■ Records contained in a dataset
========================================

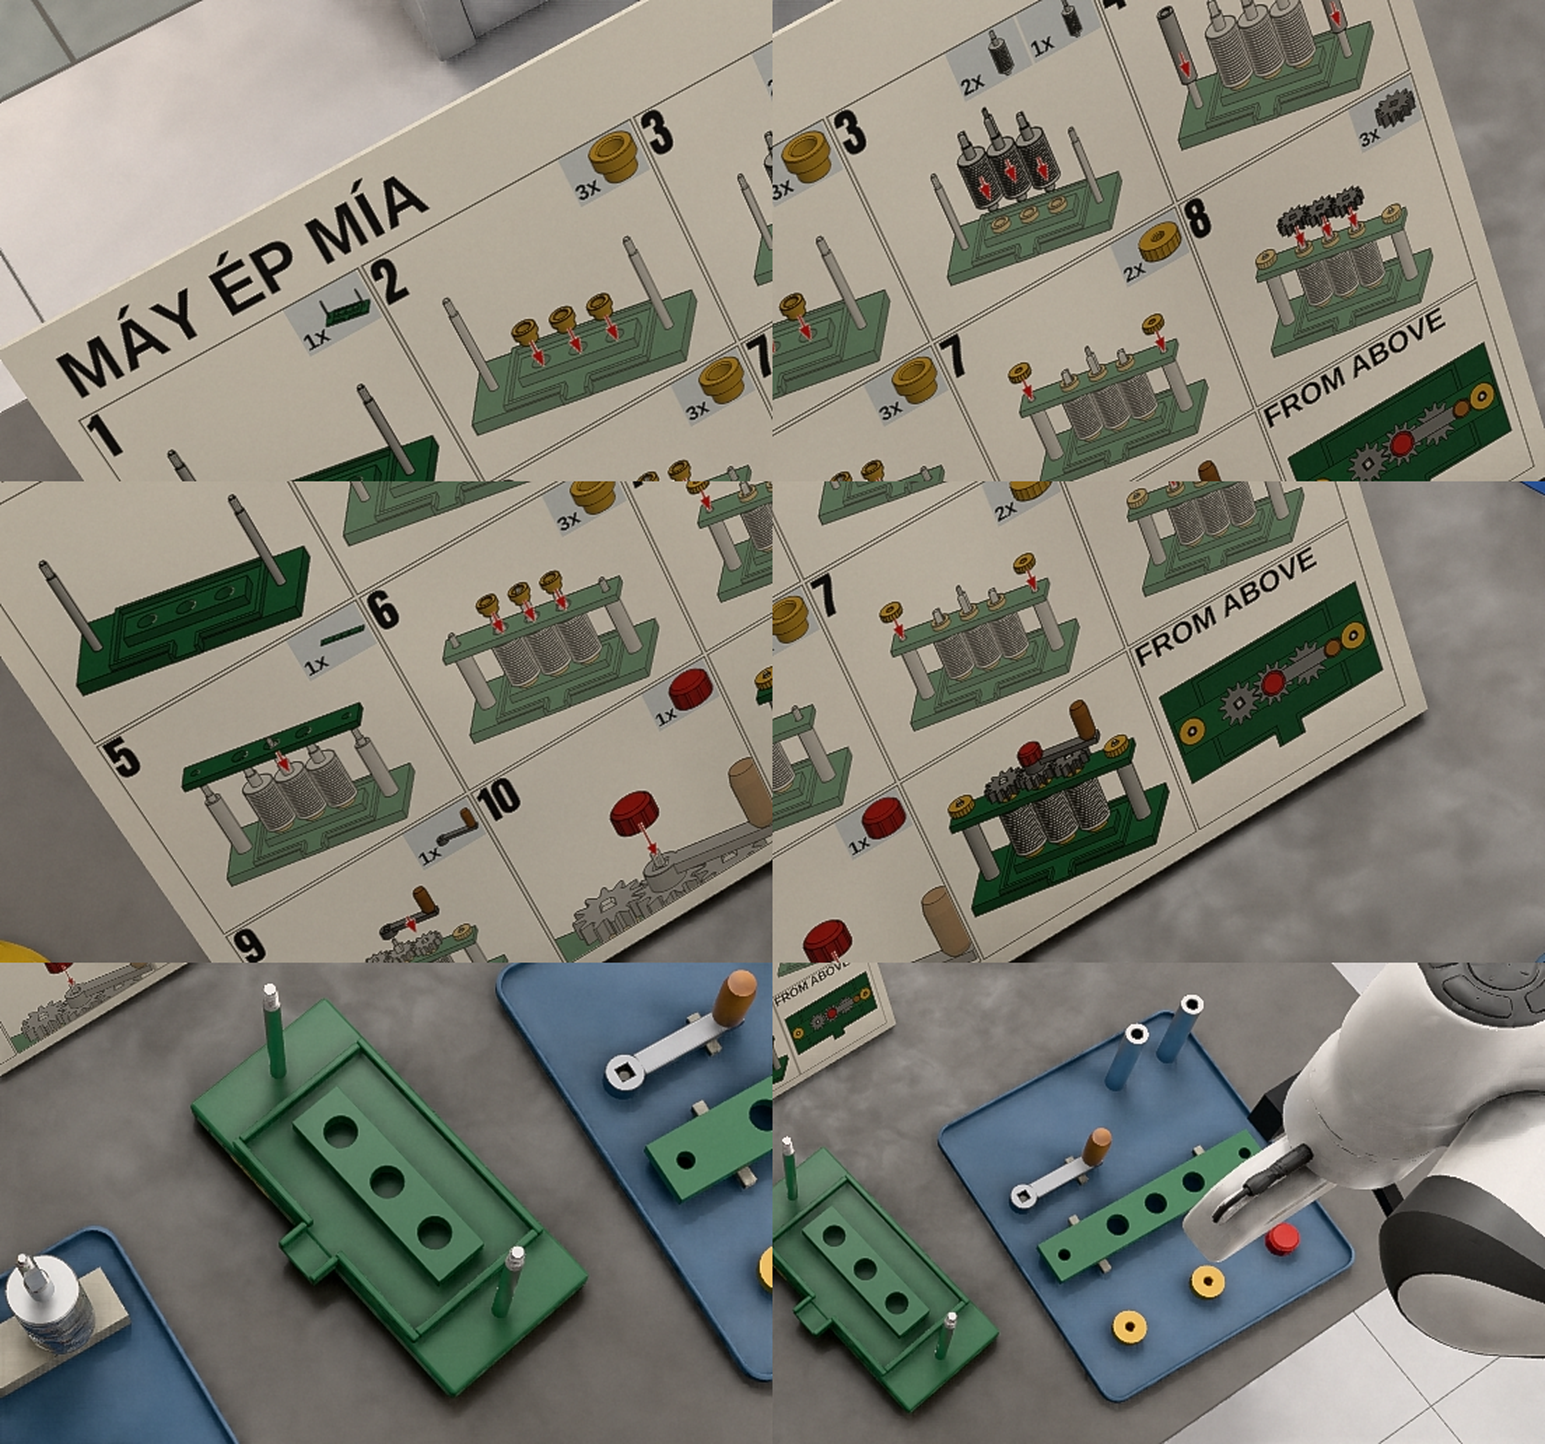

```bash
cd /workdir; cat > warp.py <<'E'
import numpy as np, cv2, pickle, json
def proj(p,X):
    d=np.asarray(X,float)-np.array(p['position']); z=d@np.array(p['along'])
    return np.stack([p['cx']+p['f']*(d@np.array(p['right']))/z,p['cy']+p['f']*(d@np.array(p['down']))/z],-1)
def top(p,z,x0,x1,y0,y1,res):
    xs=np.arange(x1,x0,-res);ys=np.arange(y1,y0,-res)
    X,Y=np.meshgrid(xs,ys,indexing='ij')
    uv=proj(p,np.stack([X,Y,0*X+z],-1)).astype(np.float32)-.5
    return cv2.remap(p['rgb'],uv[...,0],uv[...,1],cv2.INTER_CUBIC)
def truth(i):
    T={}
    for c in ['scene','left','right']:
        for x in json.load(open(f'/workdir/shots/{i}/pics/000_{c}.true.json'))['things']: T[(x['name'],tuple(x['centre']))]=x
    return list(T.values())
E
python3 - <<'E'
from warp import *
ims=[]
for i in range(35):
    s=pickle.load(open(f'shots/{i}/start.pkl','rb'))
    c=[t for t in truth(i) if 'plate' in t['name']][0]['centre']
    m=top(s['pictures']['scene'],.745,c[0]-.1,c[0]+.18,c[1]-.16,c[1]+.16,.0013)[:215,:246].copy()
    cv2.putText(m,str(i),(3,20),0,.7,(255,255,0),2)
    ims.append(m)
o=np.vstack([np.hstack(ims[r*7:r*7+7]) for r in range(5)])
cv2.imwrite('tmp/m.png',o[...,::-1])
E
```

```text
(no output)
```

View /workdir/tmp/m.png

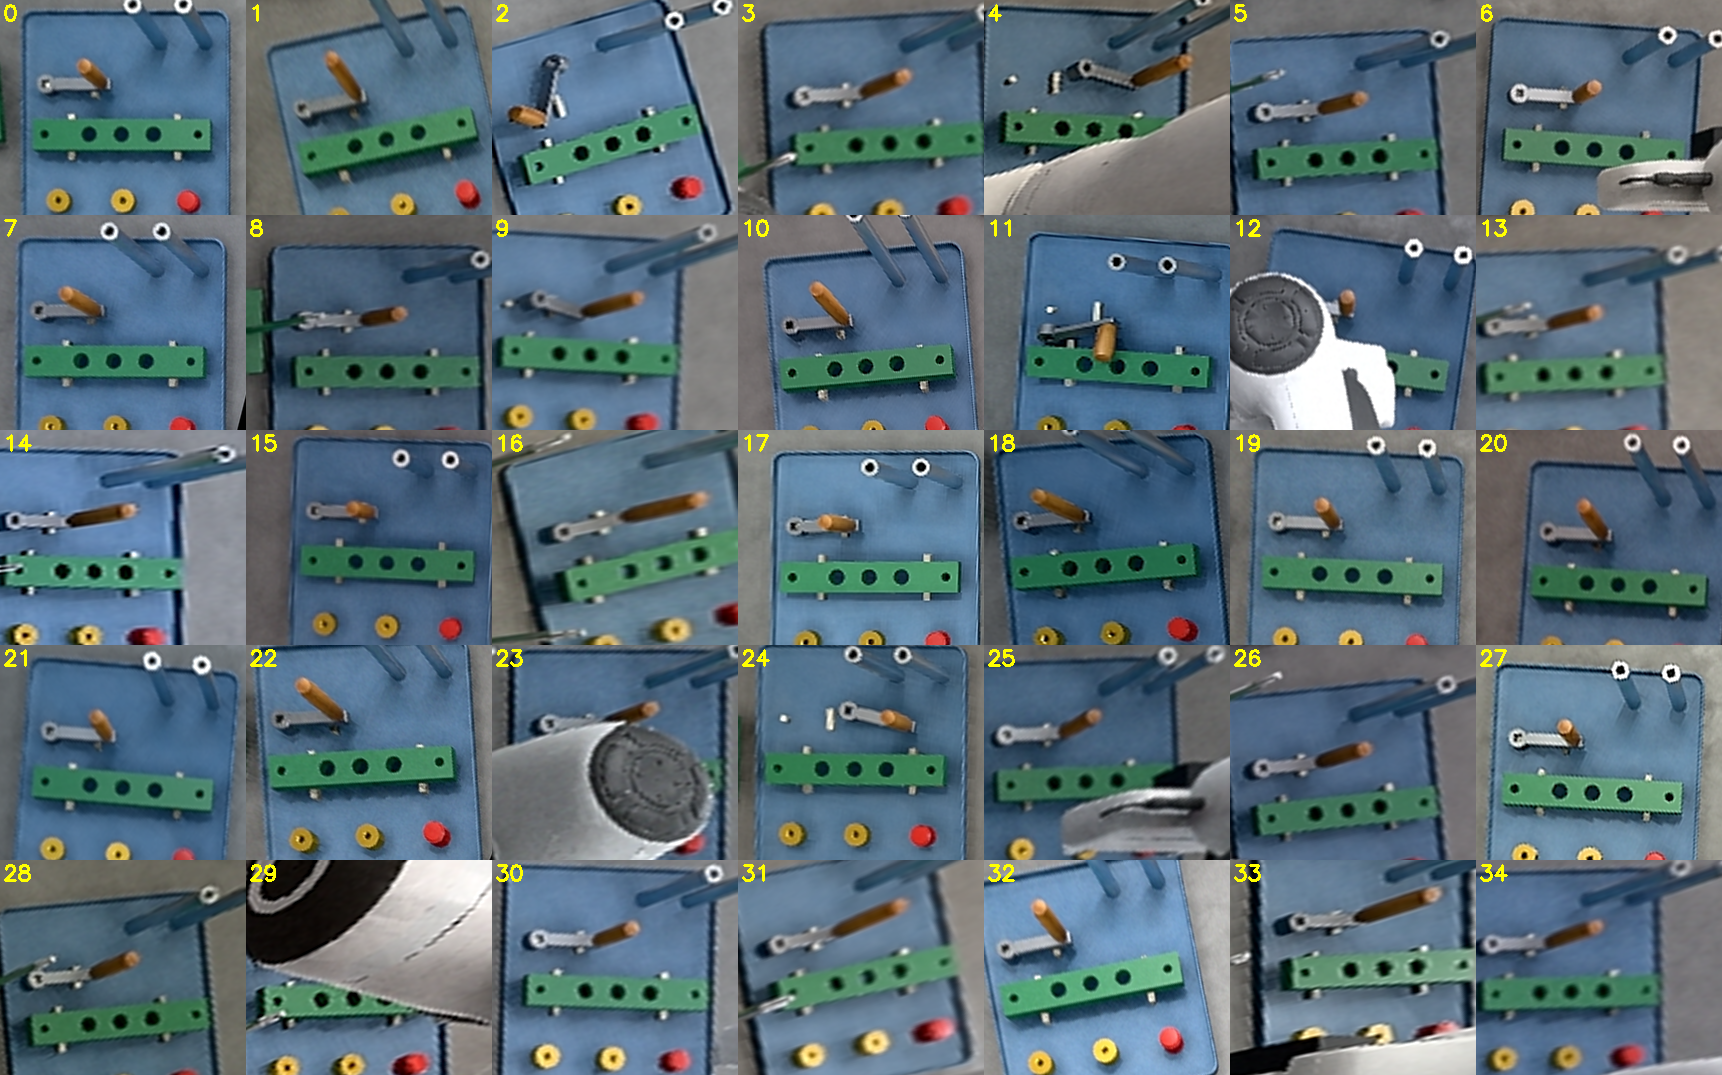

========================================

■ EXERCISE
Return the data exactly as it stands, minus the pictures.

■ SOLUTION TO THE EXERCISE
```bash
cd /workdir; cat > warp.py <<'E'
import numpy as np, cv2, pickle, json
def proj(p,X):
    d=np.asarray(X,float)-np.array(p['position']); z=d@np.array(p['along'])
    return np.stack([p['cx']+p['f']*(d@np.array(p['right']))/z,p['cy']+p['f']*(d@np.array(p['down']))/z],-1)
def top(p,z,x0,x1,y0,y1,res):
    xs=np.arange(x1,x0,-res);ys=np.arange(y1,y0,-res)
    X,Y=np.meshgrid(xs,ys,indexing='ij')
    uv=proj(p,np.stack([X,Y,0*X+z],-1)).astype(np.float32)-.5
    return cv2.remap(p['rgb'],uv[...,0],uv[...,1],cv2.INTER_CUBIC)
def truth(i):
    T={}
    for c in ['scene','left','right']:
        for x in json.load(open(f'/workdir/shots/{i}/pics/000_{c}.true.json'))['things']: T[(x['name'],tuple(x['centre']))]=x
    return list(T.values())
E
python3 - <<'E'
from warp import *
ims=[]
for i in range(35):
    s=pickle.load(open(f'shots/{i}/start.pkl','rb'))
    c=[t for t in truth(i) if 'plate' in t['name']][0]['centre']
    m=top(s['pictures']['scene'],.745,c[0]-.1,c[0]+.18,c[1]-.16,c[1]+.16,.0013)[:215,:246].copy()
    cv2.putText(m,str(i),(3,20),0,.7,(255,255,0),2)
    ims.append(m)
o=np.vstack([np.hstack(ims[r*7:r*7+7]) for r in range(5)])
cv2.imwrite('tmp/m.png',o[...,::-1])
E
```

```text
(no output)
```

View /workdir/tmp/m.png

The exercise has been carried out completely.